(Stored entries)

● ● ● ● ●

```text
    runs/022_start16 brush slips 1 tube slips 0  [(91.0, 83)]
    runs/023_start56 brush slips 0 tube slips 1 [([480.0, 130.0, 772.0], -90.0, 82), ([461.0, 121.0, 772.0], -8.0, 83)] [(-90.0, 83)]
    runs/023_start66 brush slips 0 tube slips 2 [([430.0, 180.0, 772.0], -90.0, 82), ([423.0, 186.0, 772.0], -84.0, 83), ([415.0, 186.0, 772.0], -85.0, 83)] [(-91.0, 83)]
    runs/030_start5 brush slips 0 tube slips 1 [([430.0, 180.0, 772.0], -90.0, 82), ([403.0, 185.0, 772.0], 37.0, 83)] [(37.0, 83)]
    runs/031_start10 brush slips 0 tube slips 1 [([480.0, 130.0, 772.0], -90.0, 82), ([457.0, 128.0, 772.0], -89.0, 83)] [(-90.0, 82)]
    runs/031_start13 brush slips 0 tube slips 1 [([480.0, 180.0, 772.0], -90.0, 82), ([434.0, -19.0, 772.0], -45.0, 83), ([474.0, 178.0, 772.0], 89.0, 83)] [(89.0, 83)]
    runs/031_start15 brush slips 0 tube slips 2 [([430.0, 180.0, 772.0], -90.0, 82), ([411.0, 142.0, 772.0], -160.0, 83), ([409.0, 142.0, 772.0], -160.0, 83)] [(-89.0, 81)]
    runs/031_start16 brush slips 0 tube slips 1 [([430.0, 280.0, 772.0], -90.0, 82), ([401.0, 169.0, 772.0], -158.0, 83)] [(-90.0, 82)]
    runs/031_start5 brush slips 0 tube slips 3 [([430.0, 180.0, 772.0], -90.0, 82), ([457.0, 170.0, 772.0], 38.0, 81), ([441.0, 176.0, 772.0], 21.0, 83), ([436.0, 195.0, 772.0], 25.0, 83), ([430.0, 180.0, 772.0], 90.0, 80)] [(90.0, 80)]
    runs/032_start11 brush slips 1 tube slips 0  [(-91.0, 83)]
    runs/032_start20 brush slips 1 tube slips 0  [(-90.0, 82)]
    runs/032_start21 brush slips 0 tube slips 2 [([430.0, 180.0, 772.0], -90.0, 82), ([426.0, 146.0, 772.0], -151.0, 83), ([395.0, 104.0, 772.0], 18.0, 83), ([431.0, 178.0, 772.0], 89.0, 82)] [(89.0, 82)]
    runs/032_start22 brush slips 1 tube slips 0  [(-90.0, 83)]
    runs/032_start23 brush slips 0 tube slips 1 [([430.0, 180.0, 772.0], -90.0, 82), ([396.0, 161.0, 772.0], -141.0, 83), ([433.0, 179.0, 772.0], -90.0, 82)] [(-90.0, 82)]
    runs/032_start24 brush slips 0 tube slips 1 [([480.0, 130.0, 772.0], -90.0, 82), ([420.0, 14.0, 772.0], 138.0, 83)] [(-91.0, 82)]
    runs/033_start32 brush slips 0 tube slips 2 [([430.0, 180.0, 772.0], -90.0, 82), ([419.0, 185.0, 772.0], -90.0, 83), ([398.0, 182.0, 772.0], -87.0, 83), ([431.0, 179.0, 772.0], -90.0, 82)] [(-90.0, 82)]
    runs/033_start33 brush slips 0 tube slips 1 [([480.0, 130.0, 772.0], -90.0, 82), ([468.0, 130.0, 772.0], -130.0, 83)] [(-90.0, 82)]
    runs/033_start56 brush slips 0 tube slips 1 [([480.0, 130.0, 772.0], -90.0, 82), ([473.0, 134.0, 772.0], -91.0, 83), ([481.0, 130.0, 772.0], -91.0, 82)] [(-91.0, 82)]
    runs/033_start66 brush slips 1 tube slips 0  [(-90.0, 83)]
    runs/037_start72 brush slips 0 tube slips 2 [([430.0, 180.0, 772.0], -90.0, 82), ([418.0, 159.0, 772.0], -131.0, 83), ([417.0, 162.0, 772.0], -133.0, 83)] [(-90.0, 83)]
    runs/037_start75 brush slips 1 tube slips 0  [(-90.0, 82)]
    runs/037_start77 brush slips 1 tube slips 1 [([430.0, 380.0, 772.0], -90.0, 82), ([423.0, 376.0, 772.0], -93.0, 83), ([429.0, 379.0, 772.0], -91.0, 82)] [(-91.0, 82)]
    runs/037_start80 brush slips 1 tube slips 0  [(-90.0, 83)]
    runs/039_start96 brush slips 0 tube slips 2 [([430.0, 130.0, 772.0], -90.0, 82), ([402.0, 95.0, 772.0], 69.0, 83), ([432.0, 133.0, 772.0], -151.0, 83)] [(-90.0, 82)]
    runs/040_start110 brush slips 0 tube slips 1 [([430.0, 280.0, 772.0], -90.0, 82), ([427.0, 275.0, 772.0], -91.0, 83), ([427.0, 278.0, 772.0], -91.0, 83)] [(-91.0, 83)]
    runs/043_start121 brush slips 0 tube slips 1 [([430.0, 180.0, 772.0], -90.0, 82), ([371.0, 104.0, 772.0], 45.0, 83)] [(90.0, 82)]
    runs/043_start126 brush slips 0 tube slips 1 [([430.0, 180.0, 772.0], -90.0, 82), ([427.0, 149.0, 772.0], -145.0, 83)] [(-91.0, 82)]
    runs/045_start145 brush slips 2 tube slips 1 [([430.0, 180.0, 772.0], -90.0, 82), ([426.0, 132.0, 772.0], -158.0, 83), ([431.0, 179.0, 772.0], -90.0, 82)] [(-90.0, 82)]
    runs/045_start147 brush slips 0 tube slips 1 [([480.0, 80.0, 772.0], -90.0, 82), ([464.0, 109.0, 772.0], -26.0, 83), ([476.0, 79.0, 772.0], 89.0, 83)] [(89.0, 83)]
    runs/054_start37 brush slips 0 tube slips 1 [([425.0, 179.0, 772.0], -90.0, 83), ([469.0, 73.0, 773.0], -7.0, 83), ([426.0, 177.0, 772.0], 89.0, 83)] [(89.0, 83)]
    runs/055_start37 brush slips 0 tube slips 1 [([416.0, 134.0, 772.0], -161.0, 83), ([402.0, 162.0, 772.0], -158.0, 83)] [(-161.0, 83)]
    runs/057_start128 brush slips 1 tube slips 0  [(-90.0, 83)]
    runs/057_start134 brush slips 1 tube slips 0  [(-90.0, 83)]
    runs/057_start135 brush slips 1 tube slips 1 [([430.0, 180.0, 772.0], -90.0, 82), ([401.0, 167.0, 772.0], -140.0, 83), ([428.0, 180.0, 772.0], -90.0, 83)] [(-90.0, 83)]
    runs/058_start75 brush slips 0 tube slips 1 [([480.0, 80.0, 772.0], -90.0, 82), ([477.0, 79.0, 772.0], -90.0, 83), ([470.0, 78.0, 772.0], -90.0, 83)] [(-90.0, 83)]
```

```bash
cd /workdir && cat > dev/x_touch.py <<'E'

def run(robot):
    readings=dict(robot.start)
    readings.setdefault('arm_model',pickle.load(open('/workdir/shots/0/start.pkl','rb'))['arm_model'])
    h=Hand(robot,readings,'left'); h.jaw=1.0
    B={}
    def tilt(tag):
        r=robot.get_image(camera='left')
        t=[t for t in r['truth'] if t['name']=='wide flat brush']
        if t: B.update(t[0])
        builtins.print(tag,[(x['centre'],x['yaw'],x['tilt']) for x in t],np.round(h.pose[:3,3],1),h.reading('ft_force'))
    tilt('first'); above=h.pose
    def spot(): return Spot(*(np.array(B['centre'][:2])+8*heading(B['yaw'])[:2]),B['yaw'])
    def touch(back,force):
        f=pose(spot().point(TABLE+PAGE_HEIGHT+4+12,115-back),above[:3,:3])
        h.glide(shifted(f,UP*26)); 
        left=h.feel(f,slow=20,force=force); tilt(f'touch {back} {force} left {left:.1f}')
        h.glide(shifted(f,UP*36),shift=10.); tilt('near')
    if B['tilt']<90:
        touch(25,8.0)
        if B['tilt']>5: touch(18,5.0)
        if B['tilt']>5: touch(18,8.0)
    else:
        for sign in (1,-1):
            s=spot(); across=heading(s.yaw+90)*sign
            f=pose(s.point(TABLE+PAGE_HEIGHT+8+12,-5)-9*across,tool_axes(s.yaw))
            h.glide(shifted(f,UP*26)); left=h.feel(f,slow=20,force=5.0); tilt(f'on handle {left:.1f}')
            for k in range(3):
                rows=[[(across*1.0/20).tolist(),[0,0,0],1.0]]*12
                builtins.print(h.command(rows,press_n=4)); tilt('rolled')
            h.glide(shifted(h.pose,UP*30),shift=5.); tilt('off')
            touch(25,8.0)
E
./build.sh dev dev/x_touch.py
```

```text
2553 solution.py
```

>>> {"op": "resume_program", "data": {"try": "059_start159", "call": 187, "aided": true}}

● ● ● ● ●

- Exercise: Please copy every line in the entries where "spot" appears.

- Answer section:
    def spot(): return Spot(*(np.array(B['centre'][:2])+8*heading(B['yaw'])[:2]),B['yaw'])
        f=pose(spot().point(TABLE+PAGE_HEIGHT+4+12,115-back),above[:3,:3])
            s=spot(); across=heading(s.yaw+90)*sign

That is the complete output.